This recipe uses Pluck Spicy and can easily be swapped out with All-PurposeZesty Garlic, or Pure.



Step 1

Clean your hearts by trimming excess fat and any remaining ventricles. Slice in half long-ways.

Step 2

Mix together the liquid aminos, apple cider vinegar, Worcestershire and garlic.

Step 3

Marinade your chicken hearts for a minimum of 2 hours (I usually let mine sit in the fridge overnight).

Step 4

Preheat smoker to 225°F.

Step 5

Slide your hearts onto metal skewers and coat them with Spicy Pluck.

Step 6

Place skewers on the smoker and let cook for 90 minutes.


Step 1

Bring 2 cups of chopped cauliflower florets to boiling and let cook till soft.

Step 2

Drain, and blend into a puree.

Step 3

Shred 2 cups of raw cheese of your choice.

Step 4

In a large pot, slowly bring cheese, milk, garlic, Spicy pluck, and pureed cauliflower to melt.

Step 5

Mix together and add salt & pepper to taste.

Step 6

Add in 2 cups of cooked elbow macaroni.

Step 7

Top with smoked hearts, extra shredded cheese, and any additional spices.

Step 8


Tip: Start cooking your mac with about 20 minutes left on the smoker and your hearts will be ready right when your mac is done.

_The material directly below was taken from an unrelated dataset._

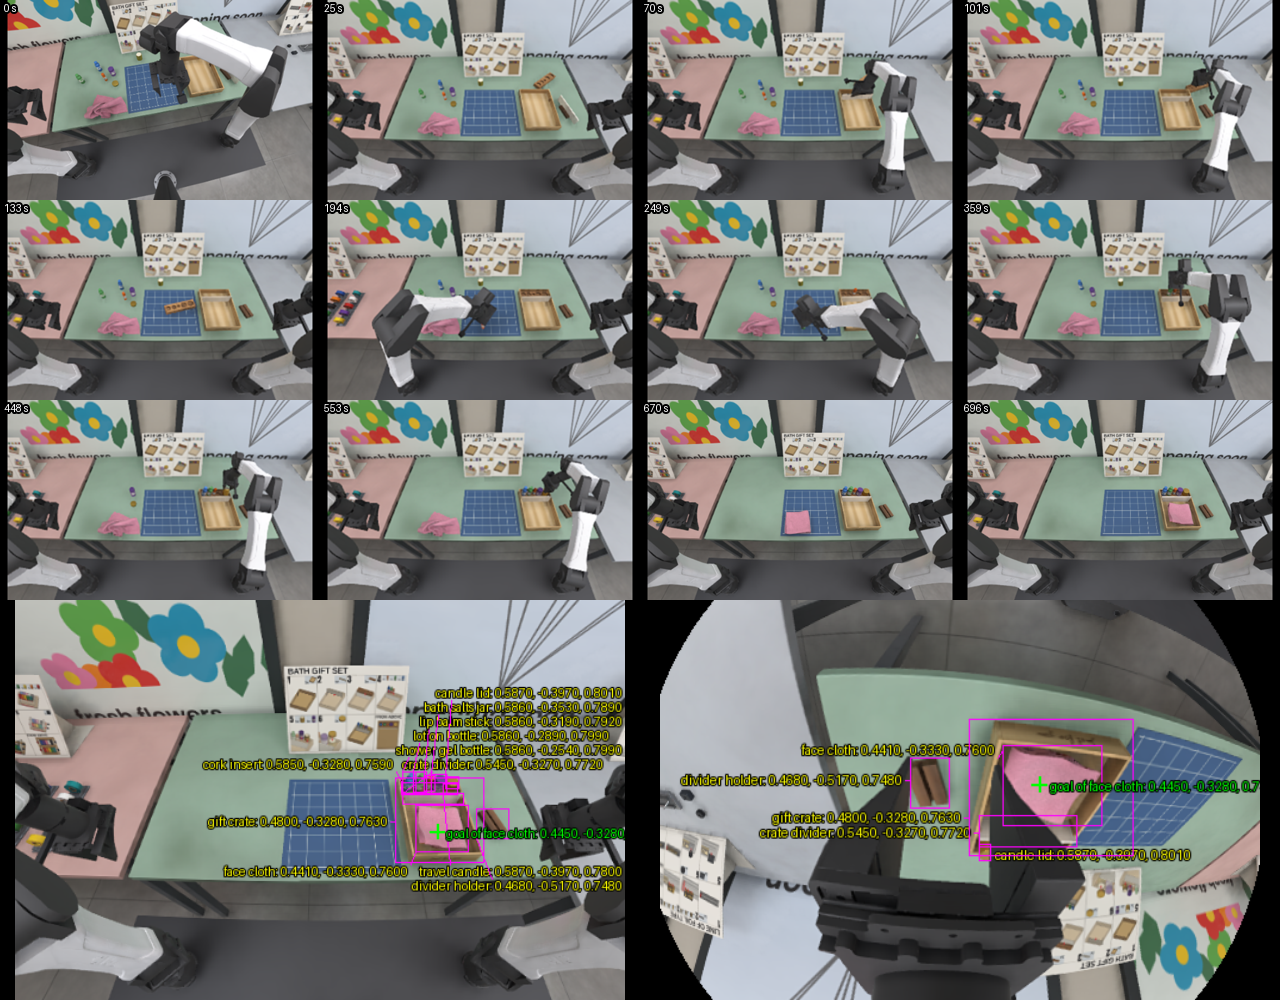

1-2 pound Chicken Hearts (organic is preferred)

2 teaspoons Spicy Pluck

1/3 cup liquid aminos

1/4 cup apple cider vinegar

1/8 cup Worcestershire

1-2 tablespoon minced garlic (depending on preference)


2 cups elbow macaroni

2 cups cauliflower florets

2 cups raw cheese (cheddar or other blends)

1/2 cup raw (or whole) milk

1 tablespoon minced garlic

1 tablespoon bone marrow butter (or regular butter)

1 teaspoon Spicy Pluck

Cracked black pepper (to taste)

Pink Himalayan Salt (to taste)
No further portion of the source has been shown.